Sliding bond yields, growth concerns and more opinion polls showing the 'leave' camp solidifying their lead in the polls ahead of next week's Brexit vote, saw both European and US markets fall sharply at the end of last week, and these concerns look set to translate into a weaker open at the beginning of this week.
Sliding bond yields, growth concerns and more opinion polls showing the 'leave' camp solidifying their lead in the polls ahead of next week's Brexit vote, saw both European and US markets fall sharply at the end of last week, and these concerns look set to translate into a weaker open this week.
The initial opinion poll in question at the end of last week gave the UK leave campaign a 55-45 lead, its biggest lead of the whole campaign, causing the pound to drop sharply and in turn exacerbating the broader market sell-off into the US close.
It would appear that the continued hyperbole of both campaigns, along with the daily dose of claims of financial apocalypse appear to be getting tuned out as voters tire of the slow drip of absurd claims by various politicians from both sides, of the debate. This hasn’t stopped the hyperbole, with the latest intervention from the Prime Minister David Cameron, on UK pensions, being described as “vote to leave and the puppy gets its” type of tactics.
This shift in sentiment away from the complacency just over two weeks ago when it was widely expected that the “remain” camp would probably carry the day, has spooked already anxious markets, already concerned about further slowdowns in global economic growth particularly in light of recent weak economic data out the US, China and Japan.
Earlier this morning we got the latest industrial production and retail sales data from China for May which showed that industrial production came in at 6%,unchanged from the previous month, while retail sales rose 10%, slightly below expectations, as the slowdown seen in the April numbers showed no signs whatsoever of picking up.
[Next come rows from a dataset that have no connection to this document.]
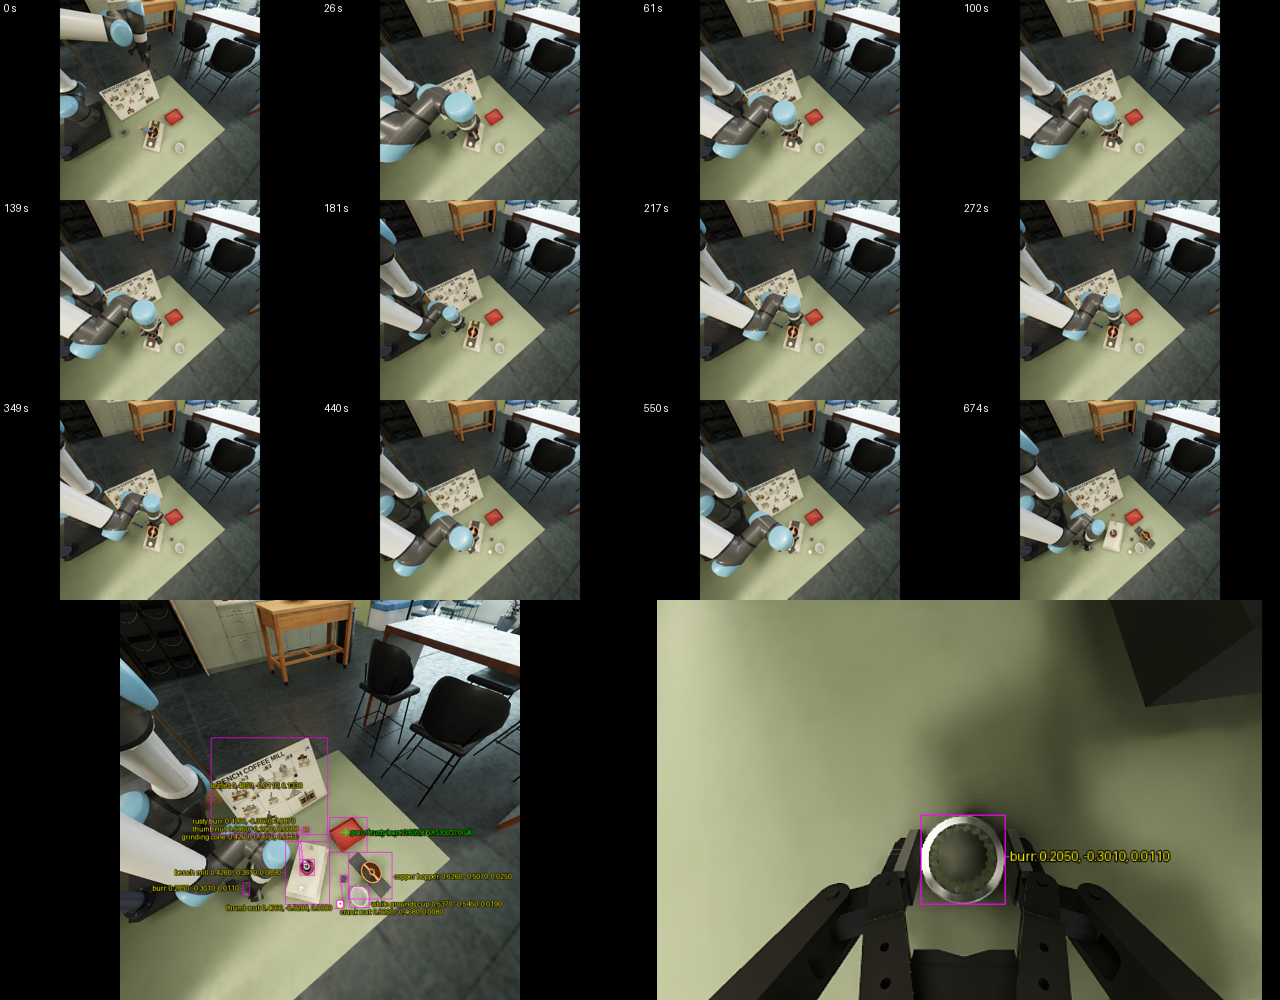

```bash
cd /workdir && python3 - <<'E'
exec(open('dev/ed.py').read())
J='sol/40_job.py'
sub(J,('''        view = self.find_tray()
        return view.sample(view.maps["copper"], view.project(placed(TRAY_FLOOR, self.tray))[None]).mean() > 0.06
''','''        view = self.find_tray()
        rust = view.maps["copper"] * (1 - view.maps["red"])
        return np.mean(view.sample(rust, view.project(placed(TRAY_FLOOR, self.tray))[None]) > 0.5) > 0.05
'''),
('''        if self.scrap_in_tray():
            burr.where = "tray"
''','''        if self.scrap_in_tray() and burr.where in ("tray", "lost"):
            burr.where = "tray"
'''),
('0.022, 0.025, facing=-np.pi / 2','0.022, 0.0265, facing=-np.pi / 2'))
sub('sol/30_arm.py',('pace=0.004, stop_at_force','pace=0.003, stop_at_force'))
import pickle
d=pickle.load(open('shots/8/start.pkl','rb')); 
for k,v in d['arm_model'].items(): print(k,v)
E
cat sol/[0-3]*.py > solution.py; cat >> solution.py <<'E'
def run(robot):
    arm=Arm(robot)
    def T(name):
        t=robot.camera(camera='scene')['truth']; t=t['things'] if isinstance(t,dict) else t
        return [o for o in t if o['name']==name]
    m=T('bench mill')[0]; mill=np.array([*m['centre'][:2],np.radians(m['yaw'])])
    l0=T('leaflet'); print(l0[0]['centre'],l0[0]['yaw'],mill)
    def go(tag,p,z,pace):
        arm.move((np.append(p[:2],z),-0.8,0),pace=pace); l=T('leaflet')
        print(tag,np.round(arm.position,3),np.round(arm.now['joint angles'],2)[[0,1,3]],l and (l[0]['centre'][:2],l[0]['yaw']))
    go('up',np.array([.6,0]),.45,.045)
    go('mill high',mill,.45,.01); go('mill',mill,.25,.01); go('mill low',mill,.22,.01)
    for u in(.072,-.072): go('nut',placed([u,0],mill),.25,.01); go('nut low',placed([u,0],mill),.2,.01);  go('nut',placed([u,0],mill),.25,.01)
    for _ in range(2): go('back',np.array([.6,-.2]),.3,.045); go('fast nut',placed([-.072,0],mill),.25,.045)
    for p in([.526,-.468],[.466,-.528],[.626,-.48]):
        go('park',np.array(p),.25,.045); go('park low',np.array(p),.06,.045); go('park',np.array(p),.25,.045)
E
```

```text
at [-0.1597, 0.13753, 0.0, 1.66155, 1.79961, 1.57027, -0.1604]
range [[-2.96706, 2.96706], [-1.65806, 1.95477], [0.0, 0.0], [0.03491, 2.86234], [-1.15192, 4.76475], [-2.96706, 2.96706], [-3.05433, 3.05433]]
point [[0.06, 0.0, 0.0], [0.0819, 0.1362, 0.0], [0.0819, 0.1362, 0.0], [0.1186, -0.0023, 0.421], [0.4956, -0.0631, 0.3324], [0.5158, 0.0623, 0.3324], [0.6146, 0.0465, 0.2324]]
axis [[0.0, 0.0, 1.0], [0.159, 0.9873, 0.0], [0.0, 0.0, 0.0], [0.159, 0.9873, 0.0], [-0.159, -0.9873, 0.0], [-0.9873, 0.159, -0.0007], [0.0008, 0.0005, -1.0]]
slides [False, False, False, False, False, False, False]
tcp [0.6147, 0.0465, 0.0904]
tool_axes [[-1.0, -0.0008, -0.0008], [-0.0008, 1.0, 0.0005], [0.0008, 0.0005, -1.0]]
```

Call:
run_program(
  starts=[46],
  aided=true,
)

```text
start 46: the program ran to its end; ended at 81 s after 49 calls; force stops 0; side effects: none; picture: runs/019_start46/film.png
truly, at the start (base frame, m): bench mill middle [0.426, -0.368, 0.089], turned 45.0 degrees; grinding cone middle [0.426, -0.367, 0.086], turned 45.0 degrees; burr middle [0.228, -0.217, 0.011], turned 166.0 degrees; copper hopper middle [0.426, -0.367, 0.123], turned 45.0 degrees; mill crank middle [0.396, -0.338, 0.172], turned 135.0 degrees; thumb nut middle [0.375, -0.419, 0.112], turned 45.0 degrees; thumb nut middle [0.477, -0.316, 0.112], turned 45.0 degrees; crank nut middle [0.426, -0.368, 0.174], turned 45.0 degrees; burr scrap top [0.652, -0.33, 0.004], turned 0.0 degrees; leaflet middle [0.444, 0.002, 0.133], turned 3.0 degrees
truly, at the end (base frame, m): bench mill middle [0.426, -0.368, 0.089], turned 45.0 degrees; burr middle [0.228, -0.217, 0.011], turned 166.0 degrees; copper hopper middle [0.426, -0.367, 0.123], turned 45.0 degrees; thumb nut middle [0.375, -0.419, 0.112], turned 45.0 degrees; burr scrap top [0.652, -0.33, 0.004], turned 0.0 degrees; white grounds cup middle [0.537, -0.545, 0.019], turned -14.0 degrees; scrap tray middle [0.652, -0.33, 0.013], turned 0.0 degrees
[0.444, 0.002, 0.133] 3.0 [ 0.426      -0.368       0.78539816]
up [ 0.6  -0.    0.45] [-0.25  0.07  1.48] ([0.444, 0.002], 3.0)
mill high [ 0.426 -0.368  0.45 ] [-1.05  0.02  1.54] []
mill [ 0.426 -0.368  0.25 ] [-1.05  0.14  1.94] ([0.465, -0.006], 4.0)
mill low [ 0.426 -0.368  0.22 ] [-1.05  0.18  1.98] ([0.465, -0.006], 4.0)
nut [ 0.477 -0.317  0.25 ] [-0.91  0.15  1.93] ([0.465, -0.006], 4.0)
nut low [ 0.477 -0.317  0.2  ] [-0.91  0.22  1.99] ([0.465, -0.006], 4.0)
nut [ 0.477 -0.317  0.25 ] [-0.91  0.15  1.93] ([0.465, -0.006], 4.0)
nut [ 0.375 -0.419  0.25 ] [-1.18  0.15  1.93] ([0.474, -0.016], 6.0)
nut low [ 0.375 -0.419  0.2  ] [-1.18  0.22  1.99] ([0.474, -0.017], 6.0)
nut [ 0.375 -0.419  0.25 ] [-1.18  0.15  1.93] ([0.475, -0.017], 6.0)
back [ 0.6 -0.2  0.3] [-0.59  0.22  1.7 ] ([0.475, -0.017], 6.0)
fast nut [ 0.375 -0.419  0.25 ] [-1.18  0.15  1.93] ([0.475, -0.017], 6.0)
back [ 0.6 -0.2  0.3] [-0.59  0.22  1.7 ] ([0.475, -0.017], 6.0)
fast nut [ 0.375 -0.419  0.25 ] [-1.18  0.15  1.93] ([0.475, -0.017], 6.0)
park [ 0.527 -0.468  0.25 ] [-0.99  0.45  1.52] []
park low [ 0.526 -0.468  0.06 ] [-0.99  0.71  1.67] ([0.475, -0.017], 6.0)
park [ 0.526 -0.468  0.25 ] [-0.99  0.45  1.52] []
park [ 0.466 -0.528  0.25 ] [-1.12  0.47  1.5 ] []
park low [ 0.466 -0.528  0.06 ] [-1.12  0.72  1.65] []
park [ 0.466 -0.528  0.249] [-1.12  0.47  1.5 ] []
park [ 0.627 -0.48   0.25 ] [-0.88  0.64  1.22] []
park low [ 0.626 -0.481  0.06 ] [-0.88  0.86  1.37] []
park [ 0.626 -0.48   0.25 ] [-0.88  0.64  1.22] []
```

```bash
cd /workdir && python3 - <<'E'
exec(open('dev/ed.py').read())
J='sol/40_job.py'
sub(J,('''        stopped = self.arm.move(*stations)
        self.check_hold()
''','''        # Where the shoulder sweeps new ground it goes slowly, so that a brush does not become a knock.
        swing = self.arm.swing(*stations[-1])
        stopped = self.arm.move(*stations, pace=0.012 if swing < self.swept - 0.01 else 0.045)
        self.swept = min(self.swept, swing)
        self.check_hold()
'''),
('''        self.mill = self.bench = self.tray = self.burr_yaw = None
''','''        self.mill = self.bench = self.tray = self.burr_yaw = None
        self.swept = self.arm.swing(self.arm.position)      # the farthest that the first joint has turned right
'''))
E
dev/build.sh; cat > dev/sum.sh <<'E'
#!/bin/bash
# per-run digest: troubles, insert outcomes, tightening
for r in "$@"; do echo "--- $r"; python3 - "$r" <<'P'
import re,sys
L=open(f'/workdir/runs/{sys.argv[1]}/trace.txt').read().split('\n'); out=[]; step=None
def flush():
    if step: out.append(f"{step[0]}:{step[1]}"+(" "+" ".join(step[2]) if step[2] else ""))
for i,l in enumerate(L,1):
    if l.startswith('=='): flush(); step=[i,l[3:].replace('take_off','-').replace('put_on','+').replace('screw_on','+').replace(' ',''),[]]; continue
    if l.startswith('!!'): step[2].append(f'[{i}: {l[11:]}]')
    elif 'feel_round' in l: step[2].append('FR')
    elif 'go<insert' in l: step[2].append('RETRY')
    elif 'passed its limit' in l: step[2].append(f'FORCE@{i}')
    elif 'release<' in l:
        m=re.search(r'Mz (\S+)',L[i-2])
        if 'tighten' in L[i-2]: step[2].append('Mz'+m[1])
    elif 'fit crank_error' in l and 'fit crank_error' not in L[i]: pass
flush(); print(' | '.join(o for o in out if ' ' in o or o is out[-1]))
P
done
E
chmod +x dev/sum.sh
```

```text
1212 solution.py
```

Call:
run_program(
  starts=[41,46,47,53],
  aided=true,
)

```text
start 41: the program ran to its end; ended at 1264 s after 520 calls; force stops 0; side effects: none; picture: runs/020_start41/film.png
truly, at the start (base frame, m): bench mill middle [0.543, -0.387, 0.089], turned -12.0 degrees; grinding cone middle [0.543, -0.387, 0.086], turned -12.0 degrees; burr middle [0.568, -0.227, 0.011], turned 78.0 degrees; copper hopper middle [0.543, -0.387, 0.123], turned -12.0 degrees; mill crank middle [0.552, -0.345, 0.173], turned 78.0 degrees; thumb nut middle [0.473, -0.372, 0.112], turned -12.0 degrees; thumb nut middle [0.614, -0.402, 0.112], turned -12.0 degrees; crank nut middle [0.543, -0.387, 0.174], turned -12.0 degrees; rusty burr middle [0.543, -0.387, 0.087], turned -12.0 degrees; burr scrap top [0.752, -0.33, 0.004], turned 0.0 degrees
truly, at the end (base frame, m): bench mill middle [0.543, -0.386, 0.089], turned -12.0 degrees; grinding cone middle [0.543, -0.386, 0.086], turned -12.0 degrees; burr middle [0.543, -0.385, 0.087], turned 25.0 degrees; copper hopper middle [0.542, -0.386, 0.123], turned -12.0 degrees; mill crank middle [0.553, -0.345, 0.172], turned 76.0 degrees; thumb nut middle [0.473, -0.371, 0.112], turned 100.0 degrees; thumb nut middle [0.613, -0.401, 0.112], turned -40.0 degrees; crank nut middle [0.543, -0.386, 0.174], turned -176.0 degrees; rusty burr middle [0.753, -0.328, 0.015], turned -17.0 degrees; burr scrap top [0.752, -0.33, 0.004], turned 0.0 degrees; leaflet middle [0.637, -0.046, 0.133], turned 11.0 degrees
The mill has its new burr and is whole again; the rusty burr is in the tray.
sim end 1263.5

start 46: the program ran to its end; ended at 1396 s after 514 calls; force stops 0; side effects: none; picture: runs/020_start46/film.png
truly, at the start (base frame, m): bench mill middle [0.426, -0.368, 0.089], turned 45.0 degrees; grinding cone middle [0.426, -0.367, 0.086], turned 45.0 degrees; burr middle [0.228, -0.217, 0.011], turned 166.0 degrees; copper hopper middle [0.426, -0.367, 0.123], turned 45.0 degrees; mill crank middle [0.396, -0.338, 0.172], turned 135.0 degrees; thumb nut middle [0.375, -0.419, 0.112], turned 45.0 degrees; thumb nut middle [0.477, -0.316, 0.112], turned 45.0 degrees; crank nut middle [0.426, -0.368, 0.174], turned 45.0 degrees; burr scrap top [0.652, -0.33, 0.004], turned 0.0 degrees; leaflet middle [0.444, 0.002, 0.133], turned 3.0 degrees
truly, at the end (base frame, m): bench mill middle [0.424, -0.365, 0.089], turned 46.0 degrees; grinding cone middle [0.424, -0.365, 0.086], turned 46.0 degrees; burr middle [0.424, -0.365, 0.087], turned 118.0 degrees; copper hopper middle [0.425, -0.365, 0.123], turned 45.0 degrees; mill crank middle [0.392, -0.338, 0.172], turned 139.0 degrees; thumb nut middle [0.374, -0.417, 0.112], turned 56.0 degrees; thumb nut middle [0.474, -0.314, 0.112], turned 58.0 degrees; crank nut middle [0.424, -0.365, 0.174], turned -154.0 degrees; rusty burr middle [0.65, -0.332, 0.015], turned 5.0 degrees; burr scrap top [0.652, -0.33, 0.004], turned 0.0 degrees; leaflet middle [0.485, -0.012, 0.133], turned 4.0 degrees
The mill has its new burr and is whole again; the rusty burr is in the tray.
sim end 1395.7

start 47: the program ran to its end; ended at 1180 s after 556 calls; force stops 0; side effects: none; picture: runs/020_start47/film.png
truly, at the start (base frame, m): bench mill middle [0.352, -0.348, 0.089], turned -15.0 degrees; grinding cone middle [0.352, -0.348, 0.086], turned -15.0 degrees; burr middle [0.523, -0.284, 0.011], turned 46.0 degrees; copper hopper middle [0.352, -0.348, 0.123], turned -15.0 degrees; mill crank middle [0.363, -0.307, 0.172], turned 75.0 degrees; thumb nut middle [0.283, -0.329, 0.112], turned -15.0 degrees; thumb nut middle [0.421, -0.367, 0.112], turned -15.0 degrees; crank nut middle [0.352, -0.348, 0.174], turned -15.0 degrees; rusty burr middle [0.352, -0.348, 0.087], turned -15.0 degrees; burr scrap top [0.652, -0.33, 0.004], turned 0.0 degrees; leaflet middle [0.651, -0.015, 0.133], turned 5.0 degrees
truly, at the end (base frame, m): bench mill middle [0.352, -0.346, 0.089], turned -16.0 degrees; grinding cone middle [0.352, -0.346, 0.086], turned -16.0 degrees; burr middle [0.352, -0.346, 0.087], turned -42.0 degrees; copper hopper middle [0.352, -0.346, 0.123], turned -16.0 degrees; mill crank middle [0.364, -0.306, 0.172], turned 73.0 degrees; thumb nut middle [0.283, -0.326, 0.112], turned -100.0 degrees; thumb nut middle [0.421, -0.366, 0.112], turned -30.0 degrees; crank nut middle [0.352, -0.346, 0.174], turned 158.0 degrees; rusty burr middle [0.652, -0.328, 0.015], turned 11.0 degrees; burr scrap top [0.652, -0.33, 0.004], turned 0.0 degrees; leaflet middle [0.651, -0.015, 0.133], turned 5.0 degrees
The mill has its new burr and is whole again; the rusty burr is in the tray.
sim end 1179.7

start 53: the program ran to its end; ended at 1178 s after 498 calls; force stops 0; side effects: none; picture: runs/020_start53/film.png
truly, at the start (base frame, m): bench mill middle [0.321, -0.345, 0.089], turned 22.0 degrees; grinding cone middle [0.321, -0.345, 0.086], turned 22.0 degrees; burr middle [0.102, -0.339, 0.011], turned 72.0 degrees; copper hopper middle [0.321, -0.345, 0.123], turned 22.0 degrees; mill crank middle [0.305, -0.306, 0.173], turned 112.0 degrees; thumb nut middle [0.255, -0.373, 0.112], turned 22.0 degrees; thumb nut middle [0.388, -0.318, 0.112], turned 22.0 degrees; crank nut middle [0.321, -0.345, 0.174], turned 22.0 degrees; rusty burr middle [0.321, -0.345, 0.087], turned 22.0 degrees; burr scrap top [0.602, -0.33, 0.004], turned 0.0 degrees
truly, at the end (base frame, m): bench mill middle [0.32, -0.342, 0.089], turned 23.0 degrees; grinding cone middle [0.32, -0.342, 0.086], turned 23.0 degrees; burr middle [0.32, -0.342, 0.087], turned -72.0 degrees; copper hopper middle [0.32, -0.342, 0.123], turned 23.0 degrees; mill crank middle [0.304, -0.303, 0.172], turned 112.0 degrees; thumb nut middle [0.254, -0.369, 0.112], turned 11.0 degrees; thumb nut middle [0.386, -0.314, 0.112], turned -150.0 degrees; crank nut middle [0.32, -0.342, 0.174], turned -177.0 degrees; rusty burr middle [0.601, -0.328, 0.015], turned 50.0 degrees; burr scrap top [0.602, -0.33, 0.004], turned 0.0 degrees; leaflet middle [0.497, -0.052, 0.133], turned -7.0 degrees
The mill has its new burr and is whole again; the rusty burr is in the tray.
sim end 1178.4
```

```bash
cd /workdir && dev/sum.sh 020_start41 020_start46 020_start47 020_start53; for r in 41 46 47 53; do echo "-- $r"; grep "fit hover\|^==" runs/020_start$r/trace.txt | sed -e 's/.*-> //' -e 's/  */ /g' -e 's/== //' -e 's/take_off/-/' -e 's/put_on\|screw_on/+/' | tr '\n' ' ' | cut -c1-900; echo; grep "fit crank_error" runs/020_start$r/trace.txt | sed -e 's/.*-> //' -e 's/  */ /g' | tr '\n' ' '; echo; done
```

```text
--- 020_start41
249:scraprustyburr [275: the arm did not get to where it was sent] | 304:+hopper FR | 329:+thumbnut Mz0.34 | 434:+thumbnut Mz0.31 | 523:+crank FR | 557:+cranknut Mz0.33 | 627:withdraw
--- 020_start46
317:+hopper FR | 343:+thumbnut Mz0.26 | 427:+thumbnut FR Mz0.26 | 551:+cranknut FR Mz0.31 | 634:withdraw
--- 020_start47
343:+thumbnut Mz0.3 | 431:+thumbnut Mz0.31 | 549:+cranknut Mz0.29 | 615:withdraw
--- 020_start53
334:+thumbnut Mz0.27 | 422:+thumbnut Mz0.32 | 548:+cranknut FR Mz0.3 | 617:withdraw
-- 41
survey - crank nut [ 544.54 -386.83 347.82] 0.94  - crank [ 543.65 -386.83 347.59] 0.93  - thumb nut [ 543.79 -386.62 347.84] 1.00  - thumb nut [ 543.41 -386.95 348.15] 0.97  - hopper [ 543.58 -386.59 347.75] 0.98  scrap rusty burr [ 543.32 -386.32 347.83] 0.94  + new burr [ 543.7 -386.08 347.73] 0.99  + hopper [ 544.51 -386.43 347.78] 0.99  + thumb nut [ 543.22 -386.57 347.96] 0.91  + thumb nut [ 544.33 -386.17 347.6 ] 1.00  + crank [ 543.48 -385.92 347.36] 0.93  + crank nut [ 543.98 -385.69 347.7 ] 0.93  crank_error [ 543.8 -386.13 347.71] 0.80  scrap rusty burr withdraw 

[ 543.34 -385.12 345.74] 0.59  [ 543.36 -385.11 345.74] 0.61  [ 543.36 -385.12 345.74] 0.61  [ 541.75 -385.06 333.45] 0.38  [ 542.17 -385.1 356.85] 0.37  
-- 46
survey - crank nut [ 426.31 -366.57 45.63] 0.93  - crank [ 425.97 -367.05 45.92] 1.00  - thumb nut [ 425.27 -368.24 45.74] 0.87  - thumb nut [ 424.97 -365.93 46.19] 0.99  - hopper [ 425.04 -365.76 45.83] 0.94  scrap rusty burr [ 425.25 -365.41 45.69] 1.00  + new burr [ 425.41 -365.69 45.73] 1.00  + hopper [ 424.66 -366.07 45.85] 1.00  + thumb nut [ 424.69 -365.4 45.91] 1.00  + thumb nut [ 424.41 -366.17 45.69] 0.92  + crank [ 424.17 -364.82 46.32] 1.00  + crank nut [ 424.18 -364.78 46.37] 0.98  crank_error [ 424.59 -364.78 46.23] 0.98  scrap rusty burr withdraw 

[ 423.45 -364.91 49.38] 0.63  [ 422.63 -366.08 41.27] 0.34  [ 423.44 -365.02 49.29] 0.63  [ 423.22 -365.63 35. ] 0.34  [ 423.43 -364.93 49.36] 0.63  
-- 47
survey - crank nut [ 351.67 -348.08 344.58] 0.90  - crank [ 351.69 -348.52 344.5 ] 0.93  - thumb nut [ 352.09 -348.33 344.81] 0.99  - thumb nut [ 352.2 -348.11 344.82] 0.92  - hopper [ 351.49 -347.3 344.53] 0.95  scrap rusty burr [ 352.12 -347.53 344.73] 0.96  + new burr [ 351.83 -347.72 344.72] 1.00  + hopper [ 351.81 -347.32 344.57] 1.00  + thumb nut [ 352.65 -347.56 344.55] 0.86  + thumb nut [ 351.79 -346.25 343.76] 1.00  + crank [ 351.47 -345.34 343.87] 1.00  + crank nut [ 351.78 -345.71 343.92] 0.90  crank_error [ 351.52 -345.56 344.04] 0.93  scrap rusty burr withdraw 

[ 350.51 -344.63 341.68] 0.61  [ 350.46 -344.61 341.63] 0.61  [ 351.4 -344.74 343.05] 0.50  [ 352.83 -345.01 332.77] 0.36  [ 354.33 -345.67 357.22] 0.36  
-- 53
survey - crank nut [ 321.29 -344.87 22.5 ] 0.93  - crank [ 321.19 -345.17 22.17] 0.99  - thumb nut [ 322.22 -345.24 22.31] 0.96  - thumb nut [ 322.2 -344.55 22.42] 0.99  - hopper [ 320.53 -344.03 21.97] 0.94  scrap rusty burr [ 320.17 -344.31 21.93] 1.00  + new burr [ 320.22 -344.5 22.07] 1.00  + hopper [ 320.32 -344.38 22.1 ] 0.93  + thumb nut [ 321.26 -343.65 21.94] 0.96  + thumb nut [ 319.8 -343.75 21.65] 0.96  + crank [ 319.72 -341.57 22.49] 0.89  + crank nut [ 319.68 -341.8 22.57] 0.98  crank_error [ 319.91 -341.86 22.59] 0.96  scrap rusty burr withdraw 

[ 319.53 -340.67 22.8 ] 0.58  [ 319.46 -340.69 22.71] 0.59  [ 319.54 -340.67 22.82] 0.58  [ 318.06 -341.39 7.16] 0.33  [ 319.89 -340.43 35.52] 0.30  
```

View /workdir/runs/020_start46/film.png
When all of these factors are looked at in conjunction with ECB President Mario Draghi’s speech last week where he gave the impression that he was becoming increasingly frustrated and concerned that the ECB is being pushed to the extremes of its mandate. As it is this is something the ECB is already coming under fire for, and as such raises the concern that he could struggle to get agreement to implement further policy measures in the absence of a willingness on the part of politicians to do their part in implementing structural reforms.
Sentiment is likely to remain similarly fragile this week as investors focus on a host of central bank rate meetings, from the US Federal Reserve, the Bank of Japan and the Bank of England, all of whom are expected to remain on hold.
This is also expected to be followed up by another intervention in the “Brexit” debate by the IMF later this week when they are likely to back-up their warnings of last month with the publication of their annual report on the UK economy.
EUR/USD – we saw a sharp key day reversal last week, after failing at the 1.1400 area which looks set to prompt a potential move back towards the 200 day MA at 1.1090, and trend line support from the December lows.
GBP/USD – last week’s failure at the 1.4660 area has seen the pound move back below the May lows at 1.4330, and below trend line support at 1.4300 from the lows this year. Having broken lower we could well see further losses towards the April lows at 1.4010.
EUR/GBP – the 0.7930 level and 200 week MA continues to keep a lid on the euro for the time being. While below here the downside bias remains towards 0.7760. A fall back below 0.7720 retargets the 0.7640 area.
USD/JPY – the failure to push below key support at the 106.30 area has prompted a rebound but we really need to push back through the 108.50 area to stabilise, otherwise it remains looks vulnerable to a retest of the 105.50 lows.